With the Year of the Raven finally here and the meta slowly settling in, we have a few new decks breaking into the meta but Tier 1 decks from the previous meta are still as effective. Cube Warlock shows no signs of slowing down and Aggro Paladin seems to be doing better than ever thanks […]

Joe Russo Apr 17, 2018 11:25 am

With the Year of the Raven finally here and the meta slowly settling in, we have a few new decks breaking into the meta but Tier 1 decks from the previous meta are still as effective. Cube Warlock shows no signs of slowing down and Aggro Paladin seems to be doing better than ever thanks to Baku the Mooneater allowing the class to flood the board with ‘The Silver Hand’ generating two 1/1s each turn.

Here are some of the more successful decks from the current meta that you could consider using to climb ranks quickly.

Odd Paladin

Odd Paladin has been very successful in the current meta. While Even Paladin decks are still floating around in every rank, the Even archetype for Paladin is not aggressive enough to compete against decks like Cubelock. Odd Paladin has the ability to flood the board over and over again quite consistently with cheap minions, spells and of course the upgraded hero power ‘The Silver Hand’.

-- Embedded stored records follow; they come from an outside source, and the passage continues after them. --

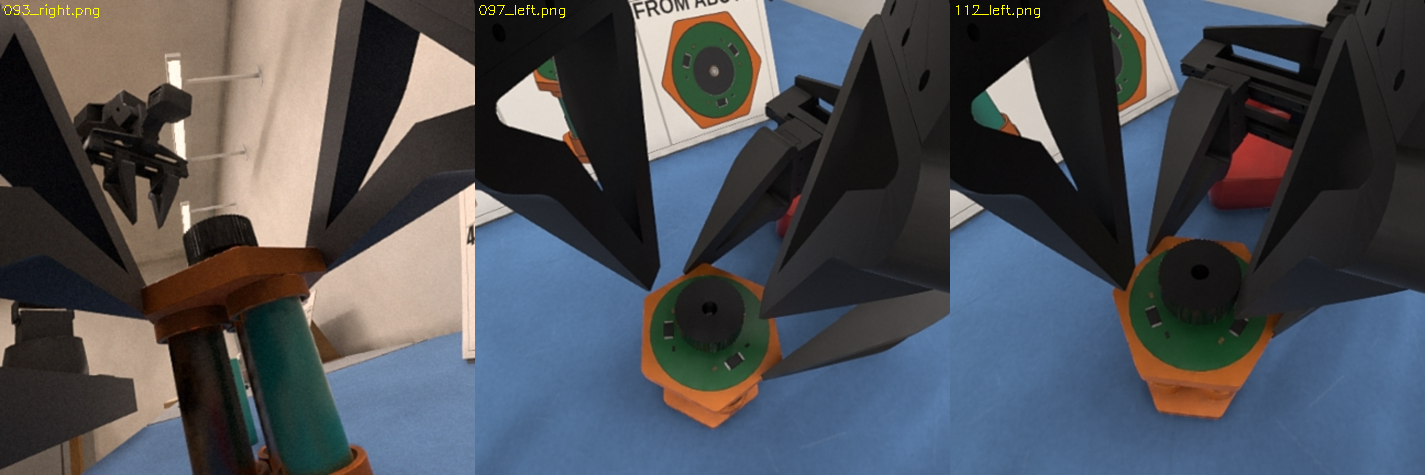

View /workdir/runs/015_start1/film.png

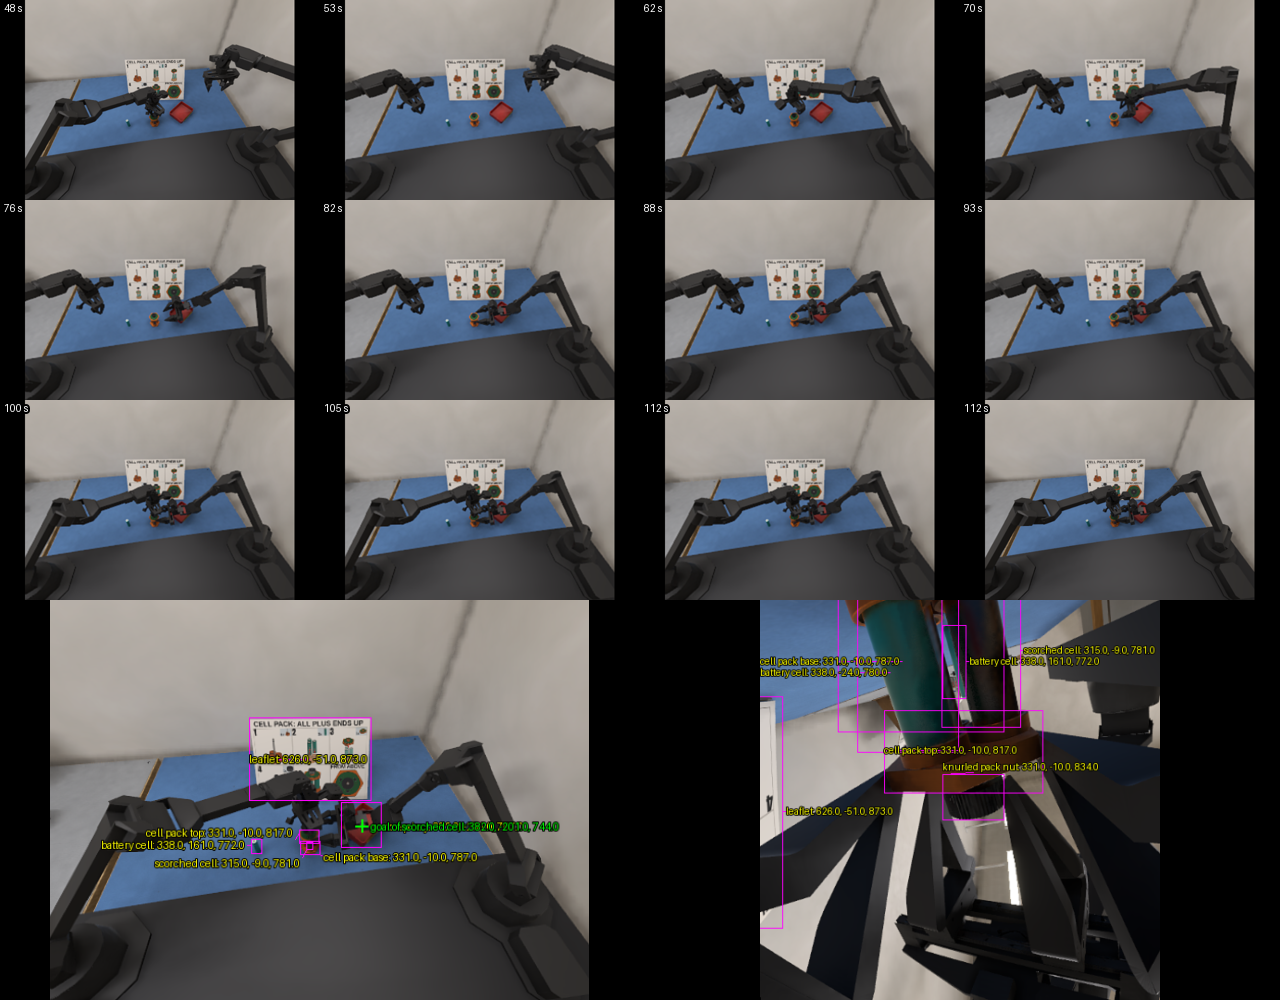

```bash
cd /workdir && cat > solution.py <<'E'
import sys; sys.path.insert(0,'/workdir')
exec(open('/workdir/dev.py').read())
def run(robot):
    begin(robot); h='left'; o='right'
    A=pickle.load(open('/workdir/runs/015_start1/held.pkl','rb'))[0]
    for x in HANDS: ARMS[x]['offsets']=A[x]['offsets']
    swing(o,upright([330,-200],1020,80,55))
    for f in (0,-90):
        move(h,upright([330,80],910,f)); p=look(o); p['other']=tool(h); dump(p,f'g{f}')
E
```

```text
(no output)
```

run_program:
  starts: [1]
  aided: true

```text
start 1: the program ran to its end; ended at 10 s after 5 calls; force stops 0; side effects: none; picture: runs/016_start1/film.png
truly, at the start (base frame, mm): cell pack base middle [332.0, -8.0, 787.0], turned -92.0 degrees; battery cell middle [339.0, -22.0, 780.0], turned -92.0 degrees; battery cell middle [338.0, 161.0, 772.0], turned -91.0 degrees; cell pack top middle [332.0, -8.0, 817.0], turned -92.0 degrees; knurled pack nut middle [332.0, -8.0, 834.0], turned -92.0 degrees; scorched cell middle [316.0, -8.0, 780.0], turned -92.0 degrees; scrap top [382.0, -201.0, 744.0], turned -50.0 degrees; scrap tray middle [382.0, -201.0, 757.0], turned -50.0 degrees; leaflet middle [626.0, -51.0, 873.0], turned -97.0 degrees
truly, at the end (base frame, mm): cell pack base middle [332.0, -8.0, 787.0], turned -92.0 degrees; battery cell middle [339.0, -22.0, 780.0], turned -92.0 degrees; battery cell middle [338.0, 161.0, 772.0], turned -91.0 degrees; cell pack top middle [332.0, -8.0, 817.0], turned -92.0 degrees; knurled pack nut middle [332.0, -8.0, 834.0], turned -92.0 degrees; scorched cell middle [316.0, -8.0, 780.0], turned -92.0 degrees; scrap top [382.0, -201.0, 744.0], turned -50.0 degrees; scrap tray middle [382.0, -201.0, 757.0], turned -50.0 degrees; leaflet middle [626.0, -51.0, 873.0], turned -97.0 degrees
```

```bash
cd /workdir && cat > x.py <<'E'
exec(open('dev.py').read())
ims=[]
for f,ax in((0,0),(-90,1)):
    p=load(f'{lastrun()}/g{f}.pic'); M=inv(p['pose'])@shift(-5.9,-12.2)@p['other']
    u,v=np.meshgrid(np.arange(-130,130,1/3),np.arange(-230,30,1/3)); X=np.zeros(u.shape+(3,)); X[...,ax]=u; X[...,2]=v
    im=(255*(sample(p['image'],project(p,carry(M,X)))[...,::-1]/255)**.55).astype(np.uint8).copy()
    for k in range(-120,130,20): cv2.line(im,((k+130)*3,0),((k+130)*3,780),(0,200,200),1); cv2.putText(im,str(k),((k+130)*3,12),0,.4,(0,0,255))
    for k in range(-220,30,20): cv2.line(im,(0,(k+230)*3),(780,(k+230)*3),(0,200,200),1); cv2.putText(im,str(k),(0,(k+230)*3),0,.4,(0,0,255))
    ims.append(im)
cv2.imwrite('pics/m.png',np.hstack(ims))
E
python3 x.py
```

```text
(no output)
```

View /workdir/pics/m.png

Cards like level-up and unidentified-maul have become far more consistent in offering value to the player because of the upgraded hero power. In the past, the Paladin hero power felt underwhelming when the Paladin player in the later turns of the game against ping classes. Druid, Mage or Rogue decks could simply ping off the 1/1 Recruit. But when you have two 1/1s coming out each turn, dealing with a Paladin board can be very annoying.

There are no new cards in the deck aside Baku the Mooneater. However, Corridor Creeper makes a return to the meta despite the significant nerf the card received in the past. With multiple tokens flooding the board, getting a low-cost Corridor Creeper is not hard at all. The deck is incredibly powerful against most experimental decks that people are trying out and it is quite cheap to craft as well.

Cube Warlock

The king of the meta has not been dethroned yet this rotation. Cube Warlock is arguably the best deck around. With board clears, burst healing and powerful draw available to Warlock, it is unlikely the deck is going to become weak anytime soon unless balance changes come around. Or, if we wait until the next expansion for cards that can hard counter the archetype.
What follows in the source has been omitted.